In my twenties and early thirties I often carried a camera along to document adventures with friends and Vivian. After a hiatus, around 2000 I bought a digital camera and began photographing again. In 2010 or so I bought a 4x5 view camera and did primarily black and white film photography for five or more years. That was followed by a period of primarily color photography, and now I am again focused almost entirely on black and white film photography.

Contact Me

You may contact me by e-mail at
   greggh2oman@hotmail.com

Equipment Used

An online search can find a medium format digital camera made by Hasselblad that sells for just under $33,000. I assure the reader that I could use such a camera to make a photograph every bit as bad as could be made with the most inexpensive point-and-shoot camera or low-cost cell phone! My point here is that it is not the camera that makes a photograph - it is the photographer.

That said, there are always those that are interested in equipment, so I will appease them with a very brief description of some of my equipment. All of the color photographs shown were made with two Olympus micro 4/3 digital camera bodies purchased from Ebay, one for around $225 (an OM-D E-M5 Mark I or II, as I recall), one for around $800 (OM-D E-M1 Mark III).  I DO have two nice zoom lenses for those cameras, a 12-100 (24-200 35mm equivalent) and a 50-200 (100-400 35mm equivalent). I leave one lens on each body, a practice that I find very efficient when photographing, and useful for preventing dust on sensors.

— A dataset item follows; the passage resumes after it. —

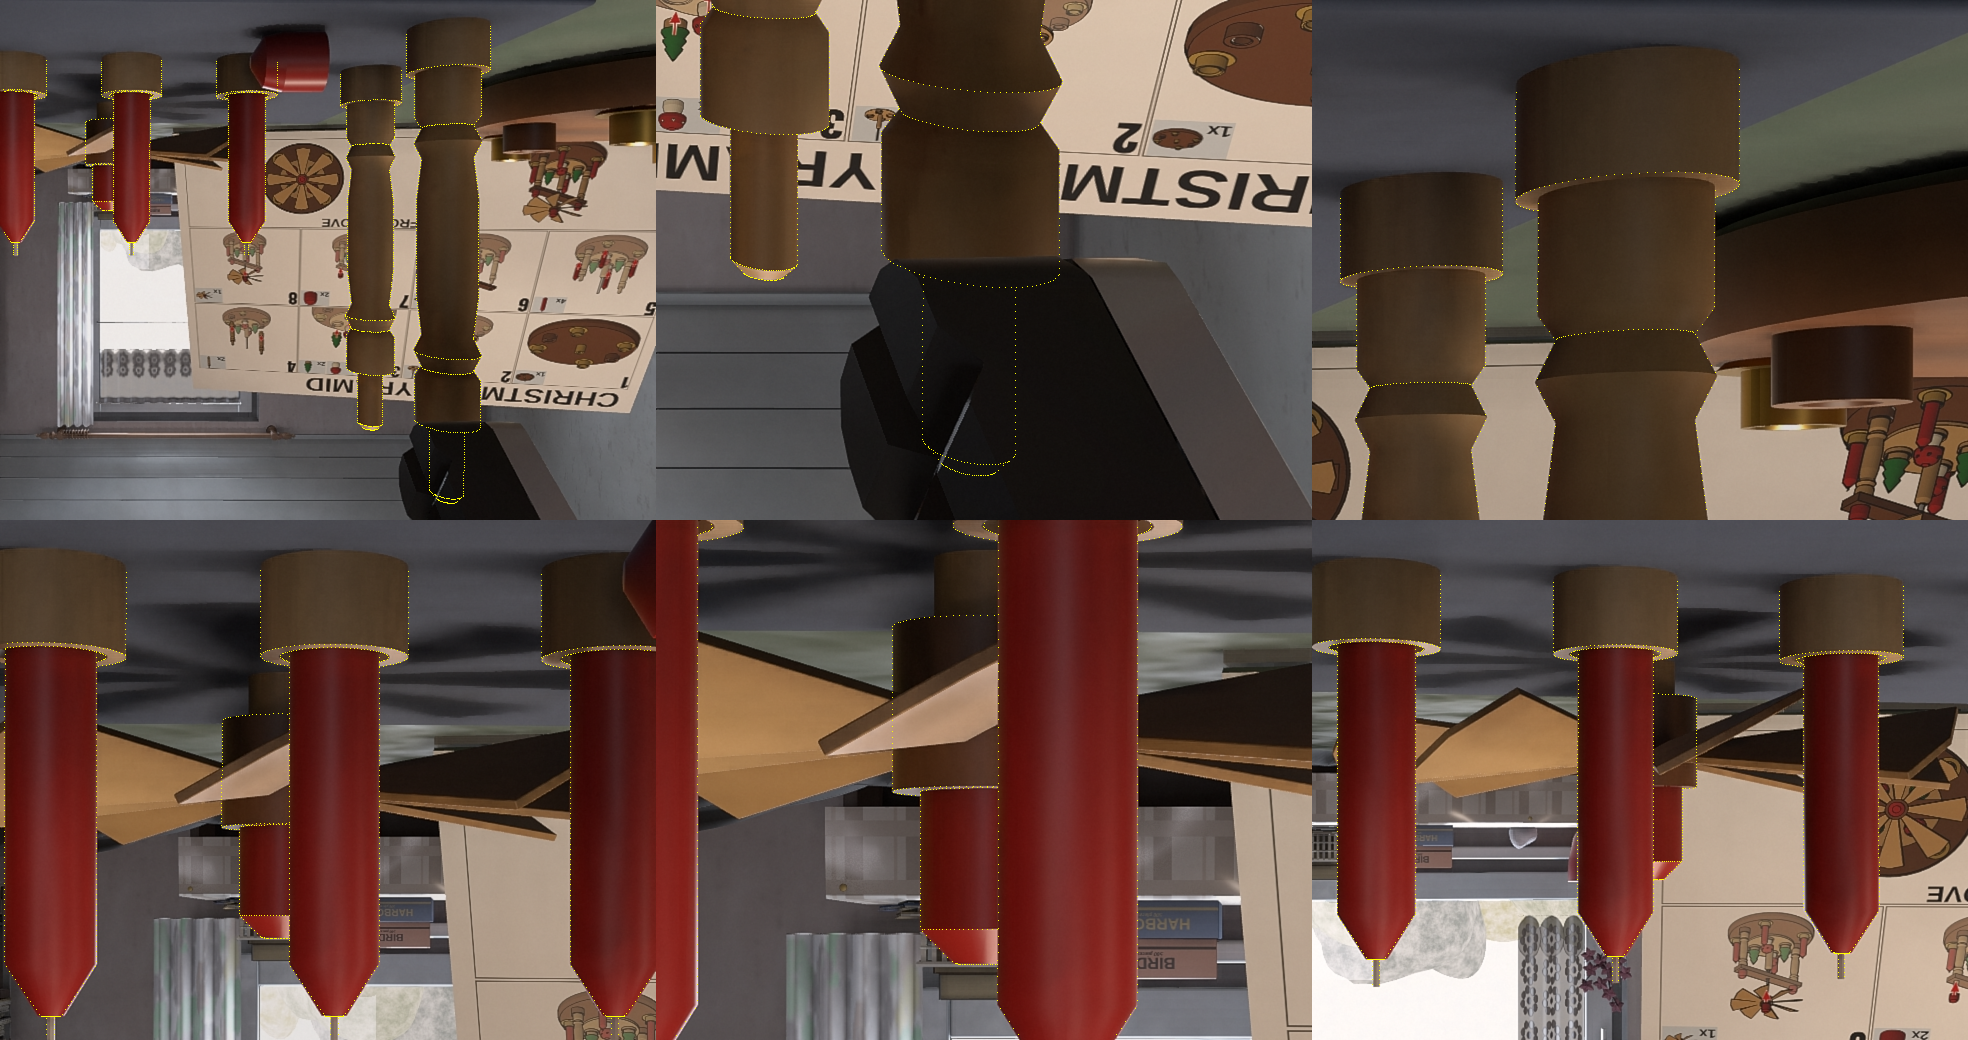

About half of the black and white photographs shown were made with one or the other of the Olympus digital cameras, and the remainder were all made with either a 4x5 view camera or a 6x7 Mamiya medium format camera, both of which are film cameras. I have a selection of lenses for each of those cameras, and use a variety of black and white films. Regardless of whether I am photographing with a digital or film camera, I always use a sturdy tripod, of which I have a couple, a taller, larger one for photographing near the car, and a smaller, lighter one for hiking.